At year end we found ourselves not only still waiting but also having to witness a general market correction primarily precipitated by the U.S. administration.

In my experience when the market corrects one of two things happens with the smaller less liquid esoteric type companies that we favour: – either market participants pass right over them in their desire to find liquidity and their prices are left pretty much unscathed, OR – relatively small selling has a big impact on their prices (especially if insiders hold most of the stock). I have seen both. I recall owning stocks like Loewen Group that didn’t flinch at all in the so called “Black Monday” market correction of October, 1987. But in 2018 we mostly saw the latter – perhaps because the corrective action has been less acute and dragged on.

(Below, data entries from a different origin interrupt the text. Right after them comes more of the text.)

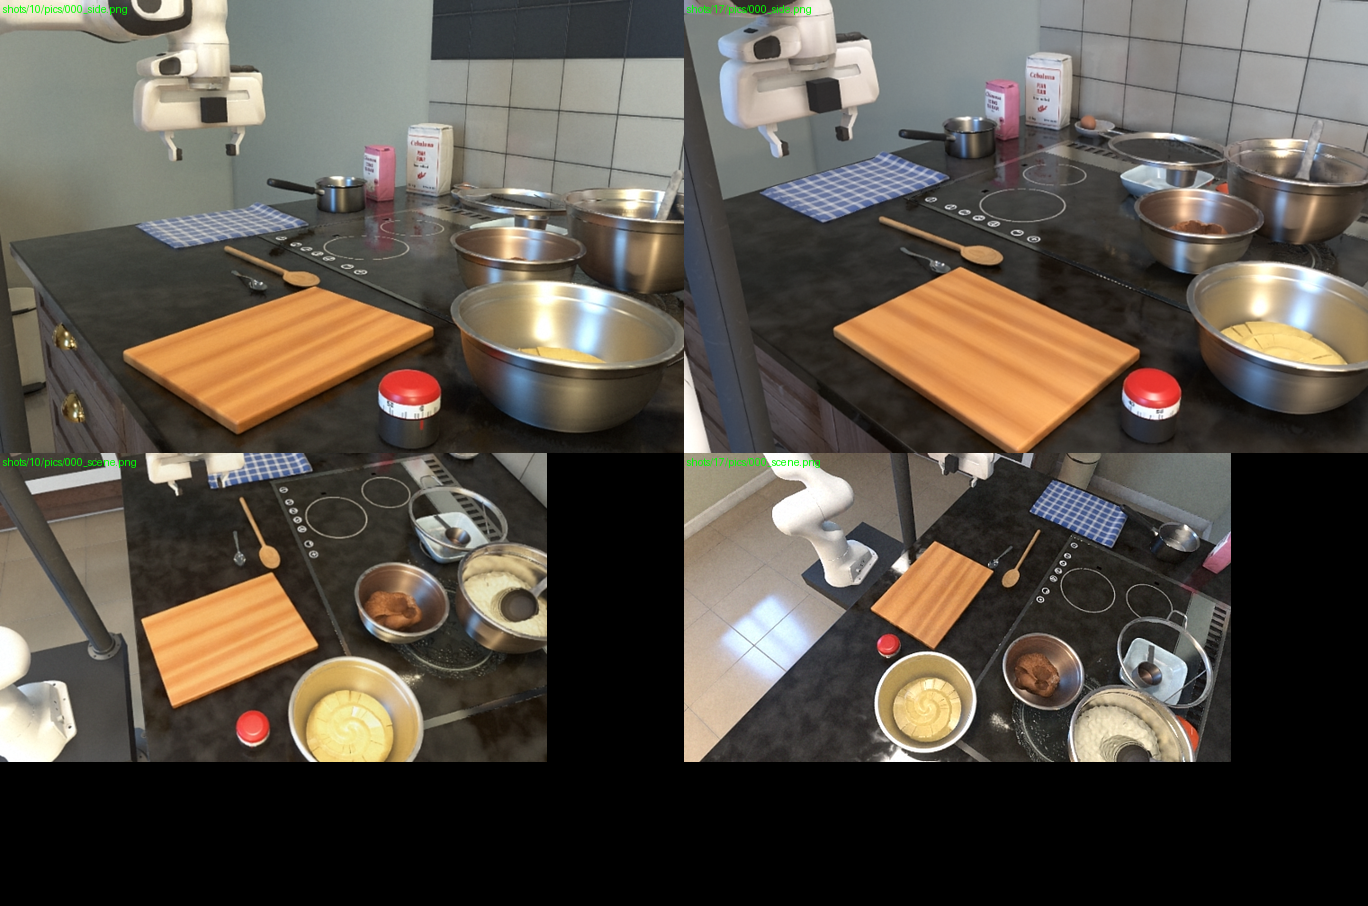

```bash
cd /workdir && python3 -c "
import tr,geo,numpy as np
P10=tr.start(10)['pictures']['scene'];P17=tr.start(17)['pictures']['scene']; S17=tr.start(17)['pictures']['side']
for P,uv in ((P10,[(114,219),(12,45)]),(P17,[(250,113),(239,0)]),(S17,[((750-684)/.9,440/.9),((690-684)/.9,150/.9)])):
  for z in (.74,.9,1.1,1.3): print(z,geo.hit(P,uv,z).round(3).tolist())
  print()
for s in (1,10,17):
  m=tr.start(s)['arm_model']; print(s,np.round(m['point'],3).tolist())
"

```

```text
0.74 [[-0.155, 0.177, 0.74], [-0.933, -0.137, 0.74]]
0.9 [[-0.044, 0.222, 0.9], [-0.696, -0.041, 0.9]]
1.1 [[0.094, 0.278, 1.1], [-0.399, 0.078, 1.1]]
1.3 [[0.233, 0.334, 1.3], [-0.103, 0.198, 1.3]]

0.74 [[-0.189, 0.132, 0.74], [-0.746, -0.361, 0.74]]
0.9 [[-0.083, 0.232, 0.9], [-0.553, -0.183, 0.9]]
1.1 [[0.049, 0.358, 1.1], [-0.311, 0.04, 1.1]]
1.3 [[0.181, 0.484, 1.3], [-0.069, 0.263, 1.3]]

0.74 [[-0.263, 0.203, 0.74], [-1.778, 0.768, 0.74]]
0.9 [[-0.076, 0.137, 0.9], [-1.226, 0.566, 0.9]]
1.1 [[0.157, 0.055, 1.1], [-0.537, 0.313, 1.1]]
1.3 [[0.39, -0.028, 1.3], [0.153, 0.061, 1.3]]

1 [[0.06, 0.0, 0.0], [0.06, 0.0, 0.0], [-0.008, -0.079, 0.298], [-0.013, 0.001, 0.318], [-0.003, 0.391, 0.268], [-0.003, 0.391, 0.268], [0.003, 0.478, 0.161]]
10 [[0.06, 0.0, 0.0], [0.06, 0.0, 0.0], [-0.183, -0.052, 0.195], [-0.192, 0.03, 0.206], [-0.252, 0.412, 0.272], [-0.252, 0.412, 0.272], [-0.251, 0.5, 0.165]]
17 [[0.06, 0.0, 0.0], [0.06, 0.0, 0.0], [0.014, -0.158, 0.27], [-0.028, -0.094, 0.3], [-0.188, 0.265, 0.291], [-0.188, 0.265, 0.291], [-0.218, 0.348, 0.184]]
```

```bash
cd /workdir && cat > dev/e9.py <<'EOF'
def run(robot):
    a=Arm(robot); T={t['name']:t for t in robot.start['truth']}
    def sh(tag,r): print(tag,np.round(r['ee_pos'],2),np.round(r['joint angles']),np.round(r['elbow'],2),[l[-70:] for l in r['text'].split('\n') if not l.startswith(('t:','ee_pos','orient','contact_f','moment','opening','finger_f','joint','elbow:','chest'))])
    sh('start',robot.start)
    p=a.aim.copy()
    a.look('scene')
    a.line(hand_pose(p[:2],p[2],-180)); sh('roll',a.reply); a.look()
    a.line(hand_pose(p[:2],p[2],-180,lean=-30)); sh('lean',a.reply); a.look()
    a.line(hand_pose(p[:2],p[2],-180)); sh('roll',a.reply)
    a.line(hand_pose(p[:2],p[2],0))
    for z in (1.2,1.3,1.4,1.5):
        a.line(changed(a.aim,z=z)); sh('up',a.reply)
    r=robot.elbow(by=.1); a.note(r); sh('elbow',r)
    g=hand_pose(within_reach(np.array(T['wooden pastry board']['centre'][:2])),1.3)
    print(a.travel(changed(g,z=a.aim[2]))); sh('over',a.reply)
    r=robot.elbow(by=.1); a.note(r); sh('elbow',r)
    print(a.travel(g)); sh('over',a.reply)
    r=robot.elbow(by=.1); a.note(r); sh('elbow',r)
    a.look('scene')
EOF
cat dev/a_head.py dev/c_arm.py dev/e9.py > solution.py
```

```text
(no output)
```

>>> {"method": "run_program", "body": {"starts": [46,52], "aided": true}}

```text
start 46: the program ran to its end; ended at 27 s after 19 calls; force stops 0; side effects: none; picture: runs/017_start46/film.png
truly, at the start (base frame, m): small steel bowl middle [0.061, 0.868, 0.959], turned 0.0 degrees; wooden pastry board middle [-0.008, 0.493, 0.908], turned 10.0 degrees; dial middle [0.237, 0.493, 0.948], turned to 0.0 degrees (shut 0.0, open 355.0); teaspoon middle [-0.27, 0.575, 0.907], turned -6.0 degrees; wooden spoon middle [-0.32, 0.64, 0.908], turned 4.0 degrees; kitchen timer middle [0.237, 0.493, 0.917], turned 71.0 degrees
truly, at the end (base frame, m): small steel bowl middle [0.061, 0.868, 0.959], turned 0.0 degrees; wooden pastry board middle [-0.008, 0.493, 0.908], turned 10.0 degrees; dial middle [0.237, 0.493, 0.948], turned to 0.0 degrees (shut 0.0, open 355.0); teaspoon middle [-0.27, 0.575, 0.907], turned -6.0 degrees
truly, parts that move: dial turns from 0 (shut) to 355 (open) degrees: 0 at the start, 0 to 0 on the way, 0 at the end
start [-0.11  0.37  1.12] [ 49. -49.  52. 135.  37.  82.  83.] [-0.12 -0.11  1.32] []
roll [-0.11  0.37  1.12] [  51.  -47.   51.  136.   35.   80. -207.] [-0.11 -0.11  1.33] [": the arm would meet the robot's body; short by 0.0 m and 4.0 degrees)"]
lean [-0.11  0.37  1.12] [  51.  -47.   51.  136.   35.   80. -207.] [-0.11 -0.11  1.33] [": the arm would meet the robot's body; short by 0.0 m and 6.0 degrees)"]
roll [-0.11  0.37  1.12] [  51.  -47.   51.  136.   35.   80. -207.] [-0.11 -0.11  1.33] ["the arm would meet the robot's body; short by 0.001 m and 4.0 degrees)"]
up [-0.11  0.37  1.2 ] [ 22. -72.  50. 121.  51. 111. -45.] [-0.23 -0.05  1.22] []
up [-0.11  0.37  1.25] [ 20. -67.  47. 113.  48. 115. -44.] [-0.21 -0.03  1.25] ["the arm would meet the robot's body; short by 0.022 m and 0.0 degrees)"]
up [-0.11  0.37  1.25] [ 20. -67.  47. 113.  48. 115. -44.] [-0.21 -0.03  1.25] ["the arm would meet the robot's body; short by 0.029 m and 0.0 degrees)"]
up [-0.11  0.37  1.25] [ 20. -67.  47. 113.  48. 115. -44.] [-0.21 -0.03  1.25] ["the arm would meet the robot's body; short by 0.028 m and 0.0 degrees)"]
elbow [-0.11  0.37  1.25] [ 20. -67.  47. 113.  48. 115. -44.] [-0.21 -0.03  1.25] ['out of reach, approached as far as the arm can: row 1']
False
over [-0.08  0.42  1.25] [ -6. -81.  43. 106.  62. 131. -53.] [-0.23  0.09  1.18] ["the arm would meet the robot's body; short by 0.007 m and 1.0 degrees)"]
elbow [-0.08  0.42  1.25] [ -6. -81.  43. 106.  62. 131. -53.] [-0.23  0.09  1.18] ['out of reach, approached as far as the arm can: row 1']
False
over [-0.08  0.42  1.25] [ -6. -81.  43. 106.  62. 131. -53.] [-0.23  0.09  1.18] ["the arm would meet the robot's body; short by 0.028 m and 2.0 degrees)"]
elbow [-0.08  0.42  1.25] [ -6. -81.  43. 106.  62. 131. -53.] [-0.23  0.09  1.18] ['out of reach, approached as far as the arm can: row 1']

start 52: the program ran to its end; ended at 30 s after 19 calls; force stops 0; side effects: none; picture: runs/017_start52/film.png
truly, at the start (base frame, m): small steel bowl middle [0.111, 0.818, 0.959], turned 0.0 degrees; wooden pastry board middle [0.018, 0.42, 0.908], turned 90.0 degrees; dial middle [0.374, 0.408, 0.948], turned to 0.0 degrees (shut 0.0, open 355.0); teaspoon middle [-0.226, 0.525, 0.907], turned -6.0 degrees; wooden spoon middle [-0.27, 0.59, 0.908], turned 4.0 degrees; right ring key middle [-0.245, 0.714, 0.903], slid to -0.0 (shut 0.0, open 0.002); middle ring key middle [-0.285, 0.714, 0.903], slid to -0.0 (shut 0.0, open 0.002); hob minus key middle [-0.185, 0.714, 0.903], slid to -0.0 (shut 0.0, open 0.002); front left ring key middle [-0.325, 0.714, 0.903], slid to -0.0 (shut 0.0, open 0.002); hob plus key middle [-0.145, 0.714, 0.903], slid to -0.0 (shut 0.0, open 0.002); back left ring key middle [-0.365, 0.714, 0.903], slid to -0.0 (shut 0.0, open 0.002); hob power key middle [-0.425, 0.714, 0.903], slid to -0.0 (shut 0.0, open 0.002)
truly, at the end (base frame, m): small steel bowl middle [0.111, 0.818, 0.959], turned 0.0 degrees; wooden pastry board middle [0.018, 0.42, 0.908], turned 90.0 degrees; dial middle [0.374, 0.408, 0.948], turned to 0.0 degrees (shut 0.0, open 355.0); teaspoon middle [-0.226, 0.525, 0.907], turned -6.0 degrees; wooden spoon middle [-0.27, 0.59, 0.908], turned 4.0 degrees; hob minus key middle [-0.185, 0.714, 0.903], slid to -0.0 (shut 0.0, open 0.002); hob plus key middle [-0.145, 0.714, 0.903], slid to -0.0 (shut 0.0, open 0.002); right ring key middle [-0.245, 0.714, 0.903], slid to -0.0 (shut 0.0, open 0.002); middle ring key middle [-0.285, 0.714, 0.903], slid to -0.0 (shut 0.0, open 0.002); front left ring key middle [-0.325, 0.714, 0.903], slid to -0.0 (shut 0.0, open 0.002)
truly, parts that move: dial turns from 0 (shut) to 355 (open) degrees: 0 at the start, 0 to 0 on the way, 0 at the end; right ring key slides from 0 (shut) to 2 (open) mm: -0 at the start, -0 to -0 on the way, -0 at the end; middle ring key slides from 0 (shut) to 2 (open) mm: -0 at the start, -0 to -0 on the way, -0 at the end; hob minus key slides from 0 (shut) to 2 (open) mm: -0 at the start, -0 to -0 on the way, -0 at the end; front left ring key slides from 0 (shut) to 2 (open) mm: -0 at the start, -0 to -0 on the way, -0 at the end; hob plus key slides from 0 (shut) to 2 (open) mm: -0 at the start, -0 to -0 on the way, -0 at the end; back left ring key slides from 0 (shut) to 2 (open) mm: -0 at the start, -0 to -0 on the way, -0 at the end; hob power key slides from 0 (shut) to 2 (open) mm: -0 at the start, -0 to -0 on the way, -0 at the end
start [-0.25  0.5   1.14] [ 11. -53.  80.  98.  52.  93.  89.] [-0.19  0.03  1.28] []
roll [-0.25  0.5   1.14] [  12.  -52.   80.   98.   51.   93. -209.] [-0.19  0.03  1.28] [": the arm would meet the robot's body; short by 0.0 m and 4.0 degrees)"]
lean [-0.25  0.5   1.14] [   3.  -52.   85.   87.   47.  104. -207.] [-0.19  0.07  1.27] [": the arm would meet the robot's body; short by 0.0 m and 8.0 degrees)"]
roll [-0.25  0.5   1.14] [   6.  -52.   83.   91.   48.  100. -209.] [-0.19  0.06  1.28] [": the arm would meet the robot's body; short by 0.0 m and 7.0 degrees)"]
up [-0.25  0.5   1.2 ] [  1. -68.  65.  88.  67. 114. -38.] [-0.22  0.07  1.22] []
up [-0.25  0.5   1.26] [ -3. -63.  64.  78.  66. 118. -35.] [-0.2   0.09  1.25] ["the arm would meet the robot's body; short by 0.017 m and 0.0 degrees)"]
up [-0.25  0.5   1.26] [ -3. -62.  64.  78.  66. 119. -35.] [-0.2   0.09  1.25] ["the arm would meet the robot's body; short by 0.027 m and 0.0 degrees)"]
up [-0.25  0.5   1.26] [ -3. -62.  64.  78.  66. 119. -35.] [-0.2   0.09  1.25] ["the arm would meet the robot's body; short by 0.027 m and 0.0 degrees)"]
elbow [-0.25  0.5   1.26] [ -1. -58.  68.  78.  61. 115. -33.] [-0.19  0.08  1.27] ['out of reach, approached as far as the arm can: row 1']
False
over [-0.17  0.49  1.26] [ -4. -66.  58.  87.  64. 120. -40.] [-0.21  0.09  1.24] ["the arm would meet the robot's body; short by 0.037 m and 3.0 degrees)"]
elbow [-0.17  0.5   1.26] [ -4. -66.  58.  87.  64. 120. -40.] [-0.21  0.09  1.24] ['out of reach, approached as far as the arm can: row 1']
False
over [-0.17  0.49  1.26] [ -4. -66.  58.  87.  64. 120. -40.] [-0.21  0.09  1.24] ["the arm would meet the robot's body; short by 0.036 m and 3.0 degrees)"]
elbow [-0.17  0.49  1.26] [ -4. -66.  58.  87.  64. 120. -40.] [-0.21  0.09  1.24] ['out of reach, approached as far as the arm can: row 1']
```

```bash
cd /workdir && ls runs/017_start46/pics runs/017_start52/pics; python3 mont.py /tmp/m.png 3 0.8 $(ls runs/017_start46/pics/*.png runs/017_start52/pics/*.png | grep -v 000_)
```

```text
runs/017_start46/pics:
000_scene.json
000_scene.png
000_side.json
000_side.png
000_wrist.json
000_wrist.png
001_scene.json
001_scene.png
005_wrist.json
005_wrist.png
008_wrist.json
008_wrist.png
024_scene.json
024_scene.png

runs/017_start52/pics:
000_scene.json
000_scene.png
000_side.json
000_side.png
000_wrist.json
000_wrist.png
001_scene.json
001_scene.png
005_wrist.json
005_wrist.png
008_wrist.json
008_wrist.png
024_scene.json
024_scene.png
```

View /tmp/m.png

It is an often-quoted fact that if a security falls by say 50% in price, it requires a subsequent 100% gain in order to simply break even. If the mark-down is market-related rather than due to adverse company news, an investor selling such a security at that time adds a new risk to his capital: the marked-down security has to be replaced by another security with +100% potential in order to break even. In trying to do so and given the magnitude of the challenge, this investor will often be tempted to gamble on what is currently said to be the “most attractive” or “most promising” investments – unfortunately investments usually already over-priced. This could well add a second risk: a security purchased at a price above its intrinsic or business value may never recover to that market price. Proper value investing is what mitigates this second risk: if a value investor calculates that the fair value of a business is $8-10 per share and he is able to buy that business at $5 per share, a subsequent market-related decline in price to $2.50 would mean two things: 1) that it is almost certainly temporary- as long as the value of the business remains well above its market price, and 2) that it is a wonderful opportunity to buy more of that bargain at this further discounted price.

Remember that business value, based in physical reality, generally fluctuates to a much lesser degree than does market pricing.